Шрифт:
Песня, чудесная песня, идущая от сердца художника к сердцу народа! Как смело и гордо ты шагал по этому пути, зажигая в людях пламенную любовь к Родине — «Я другой такой страны не знаю, где так вольно дышит человек…». Выражая великий оптимизм советских людей — «И тот, кто с песней по жизни шагает, тот никогда и нигде не пропадет…»
Я продолжаю шагать по этому пути, но уже не чувствую твой дружеский локоть. Я вспоминаю все, что создано тобой, и, как жаждущий путник в пустыне, пью из волшебного ручья, встретившегося мне на пути, прозрачную живительную влагу…
Мне не забыть, как я пришел однажды в Ленинграде к человеку, которого тогда совершенно не знал.
— Здравствуйте, — сказал я блондину с голубыми глазами, — я пришел попросить у вас песню.
Он смотрел на меня и улыбался, а в улыбке его было удивление. Не знаю, чему он удивлялся — моему ли приходу, моей ли просьбе, но он проиграл мне песню, и я сразу понял, что мне повезло. Песня называлась «Казачья-кавалерийская» и начиналась словами:
"Мой конь буланый, скачи скорей поляной —Казачка молодая ждет…"Эта была первая песня Василия Павловича Соловьева-Седого, спетая мною, и, если не ошибаюсь, вообще его первая песня. Потом в продолжение долгих лет я попеременно влюблялся в разные его песни: «О чем ты тоскуешь, товарищ моряк», «Я вернулся к друзьям после боя» и, конечно, в «Васю Крючкина» — они стали и моими и слушателей любимыми произведениями этого талантливого композитора.
Другой моей любовью всегда был и остается Марк Фрадкин.
«Вернулся я на родину», «Дорога на Берлин», «Здравствуй, здравствуй» — эти песни мне особенно дороги, потому что они писались и пелись в радостные дни окончания войны, и воспоминания о тех днях всегда связываются у меня с ними.
Так получилось, что из песен Бориса Мокроусова я пел только одну, но это был «Заветный камень» — одна из самых сильных наших песен по глубине своего чувства и содержания.

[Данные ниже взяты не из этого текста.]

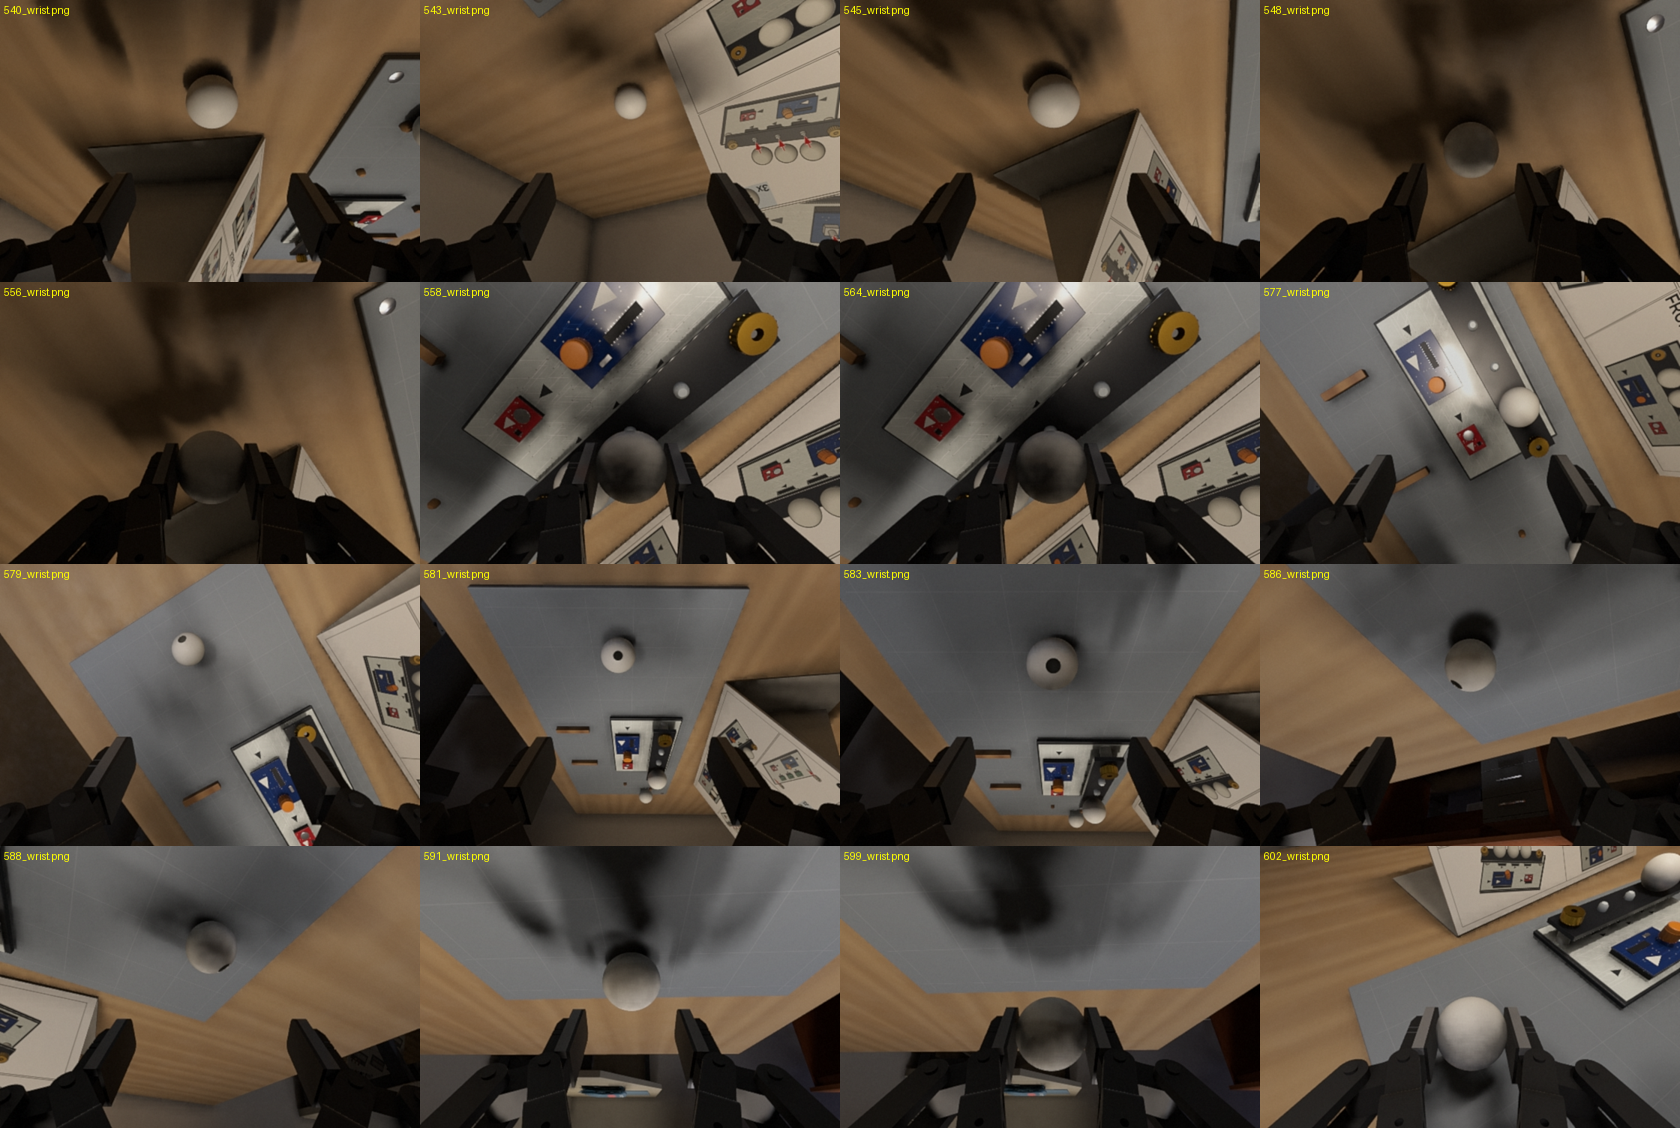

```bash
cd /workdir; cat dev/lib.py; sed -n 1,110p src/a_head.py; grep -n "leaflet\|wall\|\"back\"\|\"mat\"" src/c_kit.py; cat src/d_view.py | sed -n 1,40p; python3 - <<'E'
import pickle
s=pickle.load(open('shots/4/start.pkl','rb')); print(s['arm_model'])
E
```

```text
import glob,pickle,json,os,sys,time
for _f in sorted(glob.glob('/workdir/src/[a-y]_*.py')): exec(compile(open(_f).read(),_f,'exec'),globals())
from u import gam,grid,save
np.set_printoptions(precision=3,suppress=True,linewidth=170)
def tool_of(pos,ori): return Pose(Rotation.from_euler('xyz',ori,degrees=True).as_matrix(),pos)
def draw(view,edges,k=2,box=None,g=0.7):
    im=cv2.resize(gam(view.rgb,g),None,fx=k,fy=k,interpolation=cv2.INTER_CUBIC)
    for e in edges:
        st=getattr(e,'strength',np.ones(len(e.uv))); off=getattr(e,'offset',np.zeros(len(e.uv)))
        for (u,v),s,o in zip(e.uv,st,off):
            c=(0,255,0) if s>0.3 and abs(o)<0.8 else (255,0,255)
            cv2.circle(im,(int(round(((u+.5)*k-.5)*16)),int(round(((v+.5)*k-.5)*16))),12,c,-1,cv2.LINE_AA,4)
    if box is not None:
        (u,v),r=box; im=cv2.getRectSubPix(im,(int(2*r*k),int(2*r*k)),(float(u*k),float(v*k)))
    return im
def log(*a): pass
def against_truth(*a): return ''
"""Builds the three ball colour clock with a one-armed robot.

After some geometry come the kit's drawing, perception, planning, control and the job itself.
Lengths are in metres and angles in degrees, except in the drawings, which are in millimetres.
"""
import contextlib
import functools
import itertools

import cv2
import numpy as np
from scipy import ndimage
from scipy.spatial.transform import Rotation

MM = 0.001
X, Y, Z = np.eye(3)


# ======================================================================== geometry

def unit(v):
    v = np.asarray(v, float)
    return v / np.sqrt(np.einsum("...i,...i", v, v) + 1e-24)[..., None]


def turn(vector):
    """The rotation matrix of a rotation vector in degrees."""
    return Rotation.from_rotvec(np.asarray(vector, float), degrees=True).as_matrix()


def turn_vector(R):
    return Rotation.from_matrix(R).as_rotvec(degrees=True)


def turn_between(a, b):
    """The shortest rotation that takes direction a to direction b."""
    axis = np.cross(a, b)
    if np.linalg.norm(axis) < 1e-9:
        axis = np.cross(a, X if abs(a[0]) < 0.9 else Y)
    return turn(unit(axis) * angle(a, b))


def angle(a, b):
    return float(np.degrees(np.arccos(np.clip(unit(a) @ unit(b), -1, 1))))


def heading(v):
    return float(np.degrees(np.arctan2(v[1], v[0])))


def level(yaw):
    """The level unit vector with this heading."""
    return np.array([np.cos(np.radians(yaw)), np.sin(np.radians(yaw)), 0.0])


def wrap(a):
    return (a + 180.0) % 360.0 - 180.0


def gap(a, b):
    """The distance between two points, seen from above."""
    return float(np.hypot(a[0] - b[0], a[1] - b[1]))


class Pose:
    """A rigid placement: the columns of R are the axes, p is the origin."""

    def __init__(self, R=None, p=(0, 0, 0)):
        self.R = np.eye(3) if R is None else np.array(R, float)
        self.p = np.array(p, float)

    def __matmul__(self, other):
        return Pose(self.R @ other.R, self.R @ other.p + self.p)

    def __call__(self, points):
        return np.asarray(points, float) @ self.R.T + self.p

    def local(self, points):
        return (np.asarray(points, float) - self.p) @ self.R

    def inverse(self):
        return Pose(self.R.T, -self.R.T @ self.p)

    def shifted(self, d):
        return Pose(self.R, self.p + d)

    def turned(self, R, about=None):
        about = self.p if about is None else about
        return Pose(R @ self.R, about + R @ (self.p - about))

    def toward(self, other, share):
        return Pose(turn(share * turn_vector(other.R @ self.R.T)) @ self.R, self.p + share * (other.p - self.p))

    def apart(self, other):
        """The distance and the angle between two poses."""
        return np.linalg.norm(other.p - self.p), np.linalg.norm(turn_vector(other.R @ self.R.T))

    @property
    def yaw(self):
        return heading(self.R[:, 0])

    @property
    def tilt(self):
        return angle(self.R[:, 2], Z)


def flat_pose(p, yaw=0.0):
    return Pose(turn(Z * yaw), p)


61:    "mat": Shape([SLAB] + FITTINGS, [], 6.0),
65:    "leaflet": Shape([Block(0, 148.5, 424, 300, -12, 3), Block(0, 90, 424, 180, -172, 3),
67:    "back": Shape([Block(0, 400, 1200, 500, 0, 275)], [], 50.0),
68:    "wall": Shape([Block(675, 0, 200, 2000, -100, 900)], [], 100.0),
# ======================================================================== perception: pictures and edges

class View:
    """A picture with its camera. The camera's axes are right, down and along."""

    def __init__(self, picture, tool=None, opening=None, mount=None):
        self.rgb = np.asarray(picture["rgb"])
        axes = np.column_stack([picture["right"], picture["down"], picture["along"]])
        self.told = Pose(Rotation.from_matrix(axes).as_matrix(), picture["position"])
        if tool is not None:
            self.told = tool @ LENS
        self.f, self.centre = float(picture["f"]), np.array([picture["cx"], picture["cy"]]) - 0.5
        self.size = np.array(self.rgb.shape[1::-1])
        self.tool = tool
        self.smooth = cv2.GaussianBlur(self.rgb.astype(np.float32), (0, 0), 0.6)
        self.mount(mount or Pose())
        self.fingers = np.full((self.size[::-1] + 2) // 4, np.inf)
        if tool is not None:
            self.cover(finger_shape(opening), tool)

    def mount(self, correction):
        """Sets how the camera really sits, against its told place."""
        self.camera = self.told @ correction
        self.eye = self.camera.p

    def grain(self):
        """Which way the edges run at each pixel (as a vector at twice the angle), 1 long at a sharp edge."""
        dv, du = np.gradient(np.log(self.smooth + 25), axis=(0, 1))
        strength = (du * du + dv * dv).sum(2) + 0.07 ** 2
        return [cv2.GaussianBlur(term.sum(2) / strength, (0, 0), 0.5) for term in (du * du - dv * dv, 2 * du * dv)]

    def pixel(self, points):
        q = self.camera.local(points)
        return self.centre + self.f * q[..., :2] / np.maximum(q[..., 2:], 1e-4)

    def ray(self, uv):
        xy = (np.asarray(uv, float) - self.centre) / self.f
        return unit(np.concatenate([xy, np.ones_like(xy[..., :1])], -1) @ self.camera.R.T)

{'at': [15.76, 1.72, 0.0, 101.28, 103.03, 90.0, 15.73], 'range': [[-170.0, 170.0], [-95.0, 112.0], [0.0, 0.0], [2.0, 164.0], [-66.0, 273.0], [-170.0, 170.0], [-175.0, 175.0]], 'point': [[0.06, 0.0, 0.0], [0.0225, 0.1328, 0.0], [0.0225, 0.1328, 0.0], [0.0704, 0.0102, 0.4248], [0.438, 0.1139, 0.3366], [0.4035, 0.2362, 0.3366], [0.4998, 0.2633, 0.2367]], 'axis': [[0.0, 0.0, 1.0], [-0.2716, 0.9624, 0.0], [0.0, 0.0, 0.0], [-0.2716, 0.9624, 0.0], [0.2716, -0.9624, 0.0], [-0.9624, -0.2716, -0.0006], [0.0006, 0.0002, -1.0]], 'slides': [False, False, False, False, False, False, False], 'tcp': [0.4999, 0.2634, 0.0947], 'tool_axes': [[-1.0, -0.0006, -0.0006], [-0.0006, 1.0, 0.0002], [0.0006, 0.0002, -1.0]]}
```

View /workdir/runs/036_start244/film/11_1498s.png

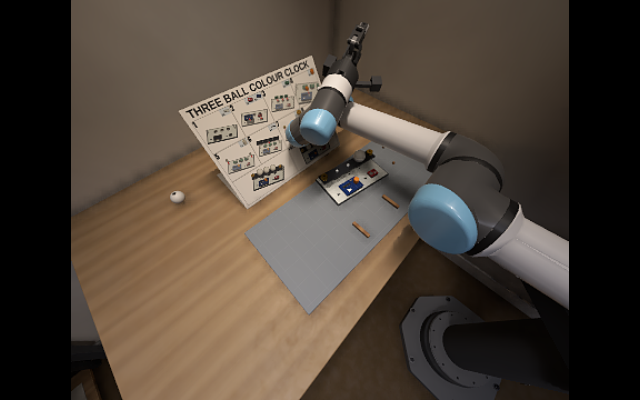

Она хороша именно своей цельностью — музыка и стихи удивительно соответствуют друг другу. Стихи написаны поэтом, с которым меня связывала многолетняя дружба, Александром Жаровым. Вот уж о каких стихах не скажешь, что это «слова» песни! Меня это определение всегда коробит. Сказать о стихах «слова» — это все равно, что сказать о музыке «мотивчик». И всегда бывает обидно за хороших поэтов, когда об их стихах с эстрады говорят «слова». Произведения Лебедева-Кумача, Исаковского, Матусовского, Жарова, Долматовского, Ошанина и многих других наших поэтов, пишущих песни, заслуживают того, чтобы их творения называли стихами. — Не может быть хорошей песни, если в ней оба элемента не равноценны.
…Модест Табачников родился в Одессе, в городе, где из каждого окна раздавались звуки скрипки, рояля или виолончели, в городе, где музыкальность считалась одним из важных достоинств мальчика. И именно мальчиком, в детстве, Табачников начал увлекаться музыкой. То он играл в духовом оркестре, то в оркестре народных инструментов при фабричном клубе. Это продолжалось до девятнадцати лет, пока он не поступил в Одесскую консерваторию, в дирижерский класс, и тогда основным его инструментом стал рояль.
Композитором же Табачникова сделала Великая Отечественная война. Именно во время войны написал он свою первую песню «Давай, закурим» — прекрасная лирическая запевка всего его песенного творчества. Она стала одной из самых популярных, она сразу легла на душу и легко выдержала испытание временем.
Успех всегда великолепный стимул к творчеству. И за годы своей композиторской деятельности Табачников написал большое количество разнообразных музыкальных произведений: оперетт. обозрений, музыки к драматическим спектаклям, к кинофильмам и песни, песни, песни.
Песни Табачникова всегда привлекали своей мелодичностью и гармонической структурой. В каждой из них есть особый, свойственный Табачникову стиль и, главное, широкая доступность. Они так и ложатся в память. Кто из вас не напевал про себя или в компании «Маму», «У Черного моря», «Нет, не забудет солдат»?
Трудолюбие Табачникова поразительно — он написал музыку к пятидесяти одному драматическому спектаклю, к семи кинофильмам, семь оперетт, он написал более двухсот тридцати песен? Дай бог ему сил и здоровья на дальнейшее такое же активное творчество!
Читатель подумает, что я потому так хвалю Табачникова, что он одессит. Возможно.
Матвей Исаакович Блантер был первым композитором, с которым я познакомился в жизни. Тогда не было еще джаза, не было массовых песен, а были в Москве два человека — Блантер и Покрасс. Мне кажется, что и до сих пор недостаточно оценено то, что сделали два эти композитора — основоположника, я говорю это смело и со всей ответственностью, советской песни.
О существовании на свете Блантера я узнал после того, как услышал необыкновенную по своему музыкальному построению и оригинальности изложения музыкальной мысли песню «Возле самой Фудзиямы». А потом, когда мы познакомились и сдружились и когда я начал «промышлять» этим сложным трудом, песнопением, Матвей Исаакович щедро снабжал меня своей звонкой продукцией. Тут были «Утро и вечер», "Штурвальный с «Марата» и действительно всесветная «Катюша».